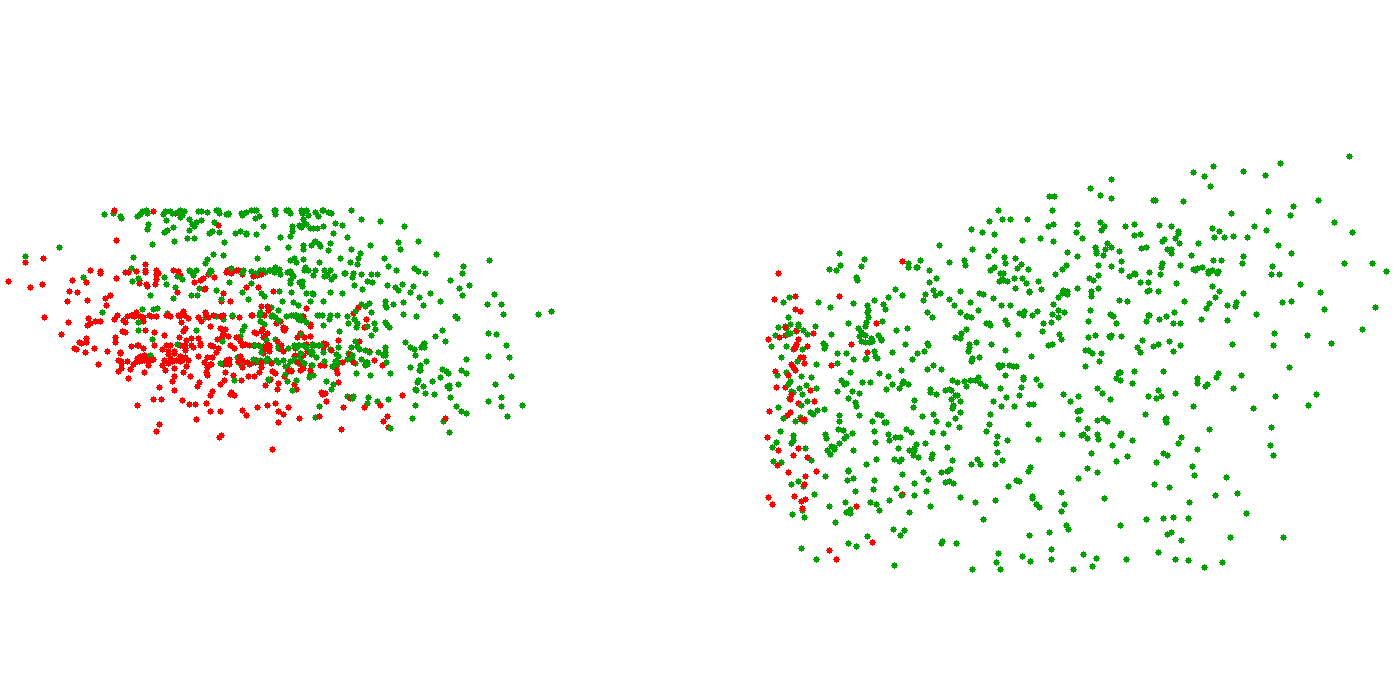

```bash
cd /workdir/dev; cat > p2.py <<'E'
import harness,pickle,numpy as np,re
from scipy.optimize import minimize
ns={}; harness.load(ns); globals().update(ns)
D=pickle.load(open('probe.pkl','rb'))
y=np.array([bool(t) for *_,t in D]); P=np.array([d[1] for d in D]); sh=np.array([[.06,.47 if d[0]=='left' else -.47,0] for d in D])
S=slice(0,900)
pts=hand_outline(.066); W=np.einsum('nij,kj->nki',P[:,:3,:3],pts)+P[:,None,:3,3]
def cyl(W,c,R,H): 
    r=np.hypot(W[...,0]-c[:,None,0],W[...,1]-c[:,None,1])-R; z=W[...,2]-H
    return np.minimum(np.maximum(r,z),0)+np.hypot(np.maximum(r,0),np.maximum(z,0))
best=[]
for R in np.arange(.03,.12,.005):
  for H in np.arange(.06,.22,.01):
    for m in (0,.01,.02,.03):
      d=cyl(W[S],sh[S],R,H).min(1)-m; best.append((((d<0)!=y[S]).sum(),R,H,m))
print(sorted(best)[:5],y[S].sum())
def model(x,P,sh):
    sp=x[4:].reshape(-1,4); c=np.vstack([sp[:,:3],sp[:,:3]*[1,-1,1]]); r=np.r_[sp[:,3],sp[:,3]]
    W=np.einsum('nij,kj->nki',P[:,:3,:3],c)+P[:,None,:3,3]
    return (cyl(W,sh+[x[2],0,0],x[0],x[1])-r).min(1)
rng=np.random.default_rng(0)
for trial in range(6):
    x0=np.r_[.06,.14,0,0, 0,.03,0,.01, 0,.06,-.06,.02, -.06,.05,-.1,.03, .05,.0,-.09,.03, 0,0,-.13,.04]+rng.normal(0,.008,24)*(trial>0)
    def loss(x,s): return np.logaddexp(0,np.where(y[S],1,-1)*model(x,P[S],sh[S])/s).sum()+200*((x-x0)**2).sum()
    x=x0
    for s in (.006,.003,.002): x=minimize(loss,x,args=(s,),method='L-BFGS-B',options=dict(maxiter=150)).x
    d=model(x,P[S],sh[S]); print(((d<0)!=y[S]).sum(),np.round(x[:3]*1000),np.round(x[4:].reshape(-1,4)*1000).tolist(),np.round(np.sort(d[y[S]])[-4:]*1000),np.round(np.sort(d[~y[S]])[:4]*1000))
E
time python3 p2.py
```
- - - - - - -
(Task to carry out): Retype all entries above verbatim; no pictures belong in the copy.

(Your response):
```bash
cd /workdir/dev; cat > p2.py <<'E'
import harness,pickle,numpy as np,re
from scipy.optimize import minimize
ns={}; harness.load(ns); globals().update(ns)
D=pickle.load(open('probe.pkl','rb'))
y=np.array([bool(t) for *_,t in D]); P=np.array([d[1] for d in D]); sh=np.array([[.06,.47 if d[0]=='left' else -.47,0] for d in D])
S=slice(0,900)
pts=hand_outline(.066); W=np.einsum('nij,kj->nki',P[:,:3,:3],pts)+P[:,None,:3,3]
def cyl(W,c,R,H): 
    r=np.hypot(W[...,0]-c[:,None,0],W[...,1]-c[:,None,1])-R; z=W[...,2]-H
    return np.minimum(np.maximum(r,z),0)+np.hypot(np.maximum(r,0),np.maximum(z,0))
best=[]
for R in np.arange(.03,.12,.005):
  for H in np.arange(.06,.22,.01):
    for m in (0,.01,.02,.03):
      d=cyl(W[S],sh[S],R,H).min(1)-m; best.append((((d<0)!=y[S]).sum(),R,H,m))
print(sorted(best)[:5],y[S].sum())
def model(x,P,sh):
    sp=x[4:].reshape(-1,4); c=np.vstack([sp[:,:3],sp[:,:3]*[1,-1,1]]); r=np.r_[sp[:,3],sp[:,3]]
    W=np.einsum('nij,kj->nki',P[:,:3,:3],c)+P[:,None,:3,3]
    return (cyl(W,sh+[x[2],0,0],x[0],x[1])-r).min(1)
rng=np.random.default_rng(0)
for trial in range(6):
    x0=np.r_[.06,.14,0,0, 0,.03,0,.01, 0,.06,-.06,.02, -.06,.05,-.1,.03, .05,.0,-.09,.03, 0,0,-.13,.04]+rng.normal(0,.008,24)*(trial>0)
    def loss(x,s): return np.logaddexp(0,np.where(y[S],1,-1)*model(x,P[S],sh[S])/s).sum()+200*((x-x0)**2).sum()
    x=x0
    for s in (.006,.003,.002): x=minimize(loss,x,args=(s,),method='L-BFGS-B',options=dict(maxiter=150)).x
    d=model(x,P[S],sh[S]); print(((d<0)!=y[S]).sum(),np.round(x[:3]*1000),np.round(x[4:].reshape(-1,4)*1000).tolist(),np.round(np.sort(d[y[S]])[-4:]*1000),np.round(np.sort(d[~y[S]])[:4]*1000))
E
time python3 p2.py
```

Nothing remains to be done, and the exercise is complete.